2010-05-13 Thread Peter Ehlers

David,

try this:

fivenum(1:101)
quantile(1:101, c(1,3)/4, type=5)

 -Peter

On 2010-05-13 8:55, David Winsemius wrote:


On May 13, 2010, at 10:25 AM, Robert Baer wrote:


Hi Peter,

You're absolutely correct! The description for 'range' in 'boxplot'
help file is a little bit confusing by using the words interquartile
range. I think it should be changed to the length of the box to be
exact and consistent with those in the help file for boxplot.stats.

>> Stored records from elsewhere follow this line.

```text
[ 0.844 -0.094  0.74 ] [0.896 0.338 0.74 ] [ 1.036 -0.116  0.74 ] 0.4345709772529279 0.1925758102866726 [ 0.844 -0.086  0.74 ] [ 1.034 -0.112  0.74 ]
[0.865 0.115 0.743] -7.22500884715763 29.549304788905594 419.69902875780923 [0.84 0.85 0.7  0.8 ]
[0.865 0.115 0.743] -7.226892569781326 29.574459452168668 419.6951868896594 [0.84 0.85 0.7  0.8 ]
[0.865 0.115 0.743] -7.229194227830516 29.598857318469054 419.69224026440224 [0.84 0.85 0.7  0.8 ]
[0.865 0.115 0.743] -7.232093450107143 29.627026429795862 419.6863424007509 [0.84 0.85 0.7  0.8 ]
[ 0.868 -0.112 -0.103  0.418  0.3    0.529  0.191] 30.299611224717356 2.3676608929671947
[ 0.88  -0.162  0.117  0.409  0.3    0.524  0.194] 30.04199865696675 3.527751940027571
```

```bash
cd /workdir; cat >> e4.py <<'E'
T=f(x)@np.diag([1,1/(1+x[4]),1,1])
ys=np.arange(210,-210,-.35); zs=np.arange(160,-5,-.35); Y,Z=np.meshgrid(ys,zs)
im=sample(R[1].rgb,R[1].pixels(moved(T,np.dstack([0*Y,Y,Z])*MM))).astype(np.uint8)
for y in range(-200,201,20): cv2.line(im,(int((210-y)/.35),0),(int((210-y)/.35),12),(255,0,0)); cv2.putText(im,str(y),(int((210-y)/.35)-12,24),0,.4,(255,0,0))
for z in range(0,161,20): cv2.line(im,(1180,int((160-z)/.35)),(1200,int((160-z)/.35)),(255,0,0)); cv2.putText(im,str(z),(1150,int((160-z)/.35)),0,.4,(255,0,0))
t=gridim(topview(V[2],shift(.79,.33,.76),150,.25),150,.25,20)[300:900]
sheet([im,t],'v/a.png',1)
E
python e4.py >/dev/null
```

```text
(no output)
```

The issue is probably that there are multiple ways (9 to be exact) of
defining quantiles in R. See 'type= ' arguement for ?quantile. The
quantile function uses type=7 by default which matches the quantile
definition used by S-Plus(?), but differs from that used by SPSS.
Doesn't fivenum essentially use the equivalent of a different type= 
arguement (maybe 2 or 5) in constructing the hinges?

It seems perfectly reasonable to talk about 'length of box' (or 'box
height' depending how you display the boxplot), but aren't the hinges
simply Q1 and Q3 defined by one of the possible quartile definitions
(as Peter points out the one used by fivenum)? The box height does not
necesarily match the distance produced by IQR() which also seems to
use the equivalent of quantile(..., type=7), but it is still an IQR,
is it not?

Quantiles apparantly can be defined in more than one acceptable way
(sort of like dealing with ties in rank statistics). The OP seemed to
want an exact explanation of the wiskers, and I think Peter has
pointed us at the definition of quartiles used by fivenum, as opposed
to the default used with quantile(..., type=7).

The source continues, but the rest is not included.